Apa sesungguhnya yang menjadi pokok persoalan Indonesia Raya? Pertanyaan tersebuh menghantui saya selama berhari-hari dan semakin membingungkan karena meski ada banyak jawaban, tampaknya hal itu justru melahirkan rasa pesimis yang mendalam. Betapapun juga, perlu saya sharing beberapa pokok pemikiran yang lahir dari perenungan saya sebagai berikut:

Pertama, persoalan yang paling krusial adalah masalah kebijakan ekonomi nasional Indonesia. Setelah keyakinan atas sistem ekonomi liberal menguasai seluruh elit pengambil keputusan, seyogyanya harus tetap ada reserve untuk menekan gejolak dari rakyat miskin yang terhempas dinamika riil ekonomi yang kejam. Perlu disadari bahwa mekanisme pasar yang saat ini mau tidak mau menjadi bagian dari apa yang harus Indonesia mainkan dalam percaturan internasional, berdampak positif bagi komponen bangsa yang siap dan berdampak negatif kepada masyarakat yang tidak siap. Dengan kata lain yang kaya makin kaya dan yang miskin makin miskin. Meskipun indikator ekonomi makro akan berherak positif sejalan dengan kebijakan yang ditempuh, namun proses pemiskinan masyarakat tidak terhidarkan. Apakah ini semata-mata kekeliruan strategi pemerintah, ataukah ini akibat dari kebodohan dan kemalasan rakyat Indonesia? tentu masing-masing dari kita perlu melakukan introspeksi.
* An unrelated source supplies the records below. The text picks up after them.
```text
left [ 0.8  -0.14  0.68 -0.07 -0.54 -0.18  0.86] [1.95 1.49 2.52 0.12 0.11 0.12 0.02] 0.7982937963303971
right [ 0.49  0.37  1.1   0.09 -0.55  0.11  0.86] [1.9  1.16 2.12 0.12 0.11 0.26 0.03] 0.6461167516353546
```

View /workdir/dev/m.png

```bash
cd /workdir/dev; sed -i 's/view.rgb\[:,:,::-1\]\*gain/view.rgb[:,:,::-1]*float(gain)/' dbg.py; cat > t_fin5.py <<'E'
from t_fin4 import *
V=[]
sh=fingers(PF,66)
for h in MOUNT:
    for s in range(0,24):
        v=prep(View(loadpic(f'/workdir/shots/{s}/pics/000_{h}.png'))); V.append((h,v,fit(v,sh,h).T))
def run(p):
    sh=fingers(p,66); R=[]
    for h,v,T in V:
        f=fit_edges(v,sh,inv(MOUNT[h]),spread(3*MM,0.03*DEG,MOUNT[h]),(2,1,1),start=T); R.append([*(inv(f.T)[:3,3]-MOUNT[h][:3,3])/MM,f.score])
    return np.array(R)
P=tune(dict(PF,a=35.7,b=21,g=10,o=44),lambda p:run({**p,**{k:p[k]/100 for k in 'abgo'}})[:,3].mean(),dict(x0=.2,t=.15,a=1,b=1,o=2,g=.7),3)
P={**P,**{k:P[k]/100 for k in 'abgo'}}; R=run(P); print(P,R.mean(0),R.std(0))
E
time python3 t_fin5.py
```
Setelah kita yakin dengan persoalan yang dihadapi, seharusnya langkah-langkah perbaikan sudah bisa dilakukan untuk mencegah kerusakan yang lebih parah. Apabila anda berjalan-jalan di kota-kota besar Indonesia kemudian juga ke wilayah pedesaaan, kita akan menemukan begitu banyak ketimpangan yang seolah-olah mencerminkan keajegan kondisi ekonomi kita. Memang secara fisik terjadi pembangunan, kemudian kita juga melihat tumbuhnya kelompok menengah yang produktif, tetapi kita juga harus menangung meningkatnya persoalan sosial rakyat miskin yang semakin banyak. Dampak lanjutan berupa tidak kriminal menjadi makanan berita sehari-hari, seolah-olah Indonesia sudah tidak aman lagi sebaagi tempat hidup.

Kedua, perilaku para pejabat negara Indonesia Raya masih mencerminkan tingginya ego pribadi dan kelompok. Cermin paling buruk tampak dari dunia Yudikatif yang merefleksikan borok busuk yang bau dengan beberapa dinamika centil yang seolah-olah merupakan upaya tegas membangun independensi hukum. Cermin berikutnya yang sudah semakin membaik adalah dunia legislatif, meski masih jauh dari harapan perbaikan demi perbaikan menjanjikan terciptanya dunia politik yang santun dan perjuangan kelompok yang tidak merugikan kepentingan umum rakyat Indonesia. Di kalangan eksekutif baik di pusat maupun daerah relatif masih sarat dengan kepentingan sesaat. Walaupun hal itu dianggap sebagai resiko demokrasi, namun rakyat harus sadar dan memiliki sikap dalam memilih pemimpin di masa mendatang, yaitu pemimpin yang berani dan sungguh-sungguh berjuang untuk kemajuan bersama seluruh bangsa Indonesia untuk tingkat nasional, dan untuk kemajuan daerah di tingkat lokal. Kelakuan para elit seringkali justru menjadi penghambat pembangunan nasional karena ada benturan kepentingan di antara mereka.

Ketiga, merosotnya profesionalisme aparatur negara tercermin dari persoalan-persoalan yang dimulai dari awal pendidikan, seperti sekolah kedinasan, sampai pada pembinaan dan karir yang perlu terus diperbaiki. Lebih jauh lagi juga menyentuh masalah sistem penggajian dan pensiun.

Keempat, masalah korupsi masih menjadi penyakit terbesar di negeri Indonesia Raya yang harus segera diatasi secara menyeluruh dan terus Keempat, masalah korupsi masih menjadi penyakit terbesar di negeri Indonesia Raya yang harus segera diatasi secara menyeluruh dan terus

Beberapa catatan di atas dalam tataran yang wajar merupakan hal yang biasa di negara manapun. Tetapi mengapa kita tidak merasakan adanya derap langkah kompak dalam kerangka Indonesia Raya membangun bangsa dan negara Indonesia?

Biarpun sudah klise dan membosankan tidak ada salahnya bila kita mengingatkan diri kita sendiri tentang masa depan bangsa Indonesia membangun Indonesia Raya.